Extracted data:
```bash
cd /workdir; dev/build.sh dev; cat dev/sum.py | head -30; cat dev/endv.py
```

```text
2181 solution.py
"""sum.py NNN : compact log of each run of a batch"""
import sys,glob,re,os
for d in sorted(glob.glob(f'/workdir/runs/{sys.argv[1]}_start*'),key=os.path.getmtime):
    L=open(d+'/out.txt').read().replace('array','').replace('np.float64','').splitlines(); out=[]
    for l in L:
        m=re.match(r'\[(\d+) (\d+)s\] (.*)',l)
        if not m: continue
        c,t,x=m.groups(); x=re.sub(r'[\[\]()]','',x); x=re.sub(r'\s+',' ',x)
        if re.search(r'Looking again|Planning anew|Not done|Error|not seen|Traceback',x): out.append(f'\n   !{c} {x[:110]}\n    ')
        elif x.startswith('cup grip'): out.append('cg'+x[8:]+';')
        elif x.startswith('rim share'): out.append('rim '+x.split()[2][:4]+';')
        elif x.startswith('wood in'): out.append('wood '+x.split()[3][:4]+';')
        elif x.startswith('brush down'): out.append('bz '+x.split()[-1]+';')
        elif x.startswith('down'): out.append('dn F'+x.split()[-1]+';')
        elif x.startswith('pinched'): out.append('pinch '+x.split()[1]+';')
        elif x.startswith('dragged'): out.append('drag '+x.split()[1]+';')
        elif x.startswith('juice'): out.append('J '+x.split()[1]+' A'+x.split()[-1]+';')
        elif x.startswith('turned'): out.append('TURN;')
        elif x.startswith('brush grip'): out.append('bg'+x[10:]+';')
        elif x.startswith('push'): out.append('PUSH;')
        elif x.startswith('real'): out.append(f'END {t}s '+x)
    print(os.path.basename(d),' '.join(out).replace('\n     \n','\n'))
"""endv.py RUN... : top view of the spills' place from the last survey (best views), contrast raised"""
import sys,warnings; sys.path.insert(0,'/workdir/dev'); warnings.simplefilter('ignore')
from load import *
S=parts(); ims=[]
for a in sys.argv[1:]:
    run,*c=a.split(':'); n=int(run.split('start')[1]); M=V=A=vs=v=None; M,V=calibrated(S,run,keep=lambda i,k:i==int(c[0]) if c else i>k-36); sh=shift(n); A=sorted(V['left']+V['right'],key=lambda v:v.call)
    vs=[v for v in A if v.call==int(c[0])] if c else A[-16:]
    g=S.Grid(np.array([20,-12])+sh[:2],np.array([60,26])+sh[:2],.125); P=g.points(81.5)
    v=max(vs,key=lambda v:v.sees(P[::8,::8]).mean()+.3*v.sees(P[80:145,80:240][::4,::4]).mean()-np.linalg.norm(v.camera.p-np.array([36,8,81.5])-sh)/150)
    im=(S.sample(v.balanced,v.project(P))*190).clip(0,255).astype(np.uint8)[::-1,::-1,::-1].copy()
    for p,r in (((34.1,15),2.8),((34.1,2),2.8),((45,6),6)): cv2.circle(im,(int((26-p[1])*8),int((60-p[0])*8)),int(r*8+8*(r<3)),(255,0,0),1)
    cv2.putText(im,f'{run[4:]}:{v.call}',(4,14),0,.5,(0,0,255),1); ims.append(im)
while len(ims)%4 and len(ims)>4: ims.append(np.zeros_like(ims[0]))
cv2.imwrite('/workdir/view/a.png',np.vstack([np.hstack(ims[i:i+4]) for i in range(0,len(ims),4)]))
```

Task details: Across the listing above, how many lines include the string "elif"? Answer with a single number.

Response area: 12